Compilation album
- Released: 1976
- Label: Hi-Fi News & Record Review / Link House Publications
- Producer: Mike Thorne

= Quadrafile =

Quadrafile is an LP recording released in 1976 intended as a demonstration of four different systems of quadraphonic sound reproduction on phonograph records.

== Background ==

The record is a double album, with four sides containing identical material presented in each of the four LP based quadraphonic sound formats: SQ, QS, CD-4 and UD-4. These had evolved as the result of four competing companies (CBS, Sansui, JVC and Nippon Columbia respectively) pursuing their own quadraphonic systems independently. This, and the incompatibility of the systems were factors in the slow uptake and eventual downfall of quadraphonic recordings.

The project was put together by Mike Thorne, then editor of Studio Sound magazine. Able to persuade JVC and CBS via his own contacts, he soon found agreement from Sansui and Nippon Columbia and all four companies agreed to encode a side of the album each.
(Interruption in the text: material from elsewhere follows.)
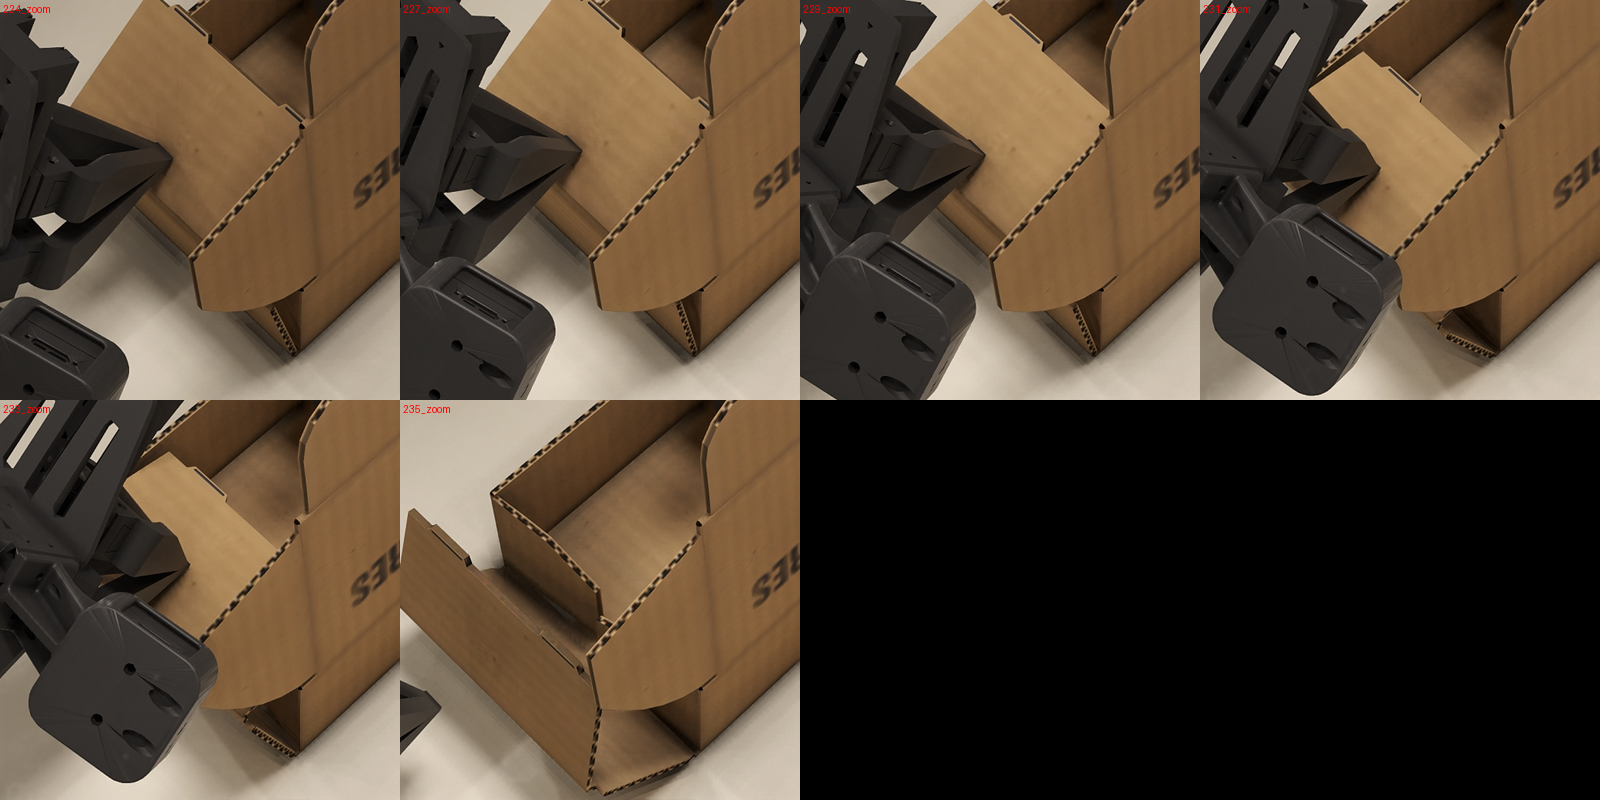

Assembling material was more difficult since compilations spanning record labels were not as commonplace as they eventually became.

== Tracks ==

The eventual album includes a set of single and paired reference sounds, a surround-sound demonstration named "Electronic Footsy" (created in collaboration with engineer Tony Faulkner), a Stéphane Grappelli violin duet and two classical pieces by Mahler and Bartok, the latter being conducted by Pierre Boulez, as well as Pink Floyd's "Money" and 2 excerpts from Mike Oldfield's Tubular Bells.

To ensure consistency in the mastering process, Thorne took possession of the actual master tapes of the Pink Floyd album Dark Side of the Moon, which caused him considerable paranoia to the extent that he hid the tapes inside his piano, reasoning that it would be unlikely for a burglar to steal such a hefty object or search inside it.

Quadrafile disc labels

== Reception ==

The album was released just as quadraphonic sound was on the wane. Only 5,000 numbered copies were pressed and are extremely rare collector's items. Some collectors have sought out this release as the only example of Mike Oldfield and Pink Floyd recordings being presented in that particular quad format.

In 1976, Music Educators Journal described Quadrafile in an article on useful materials for music professionals.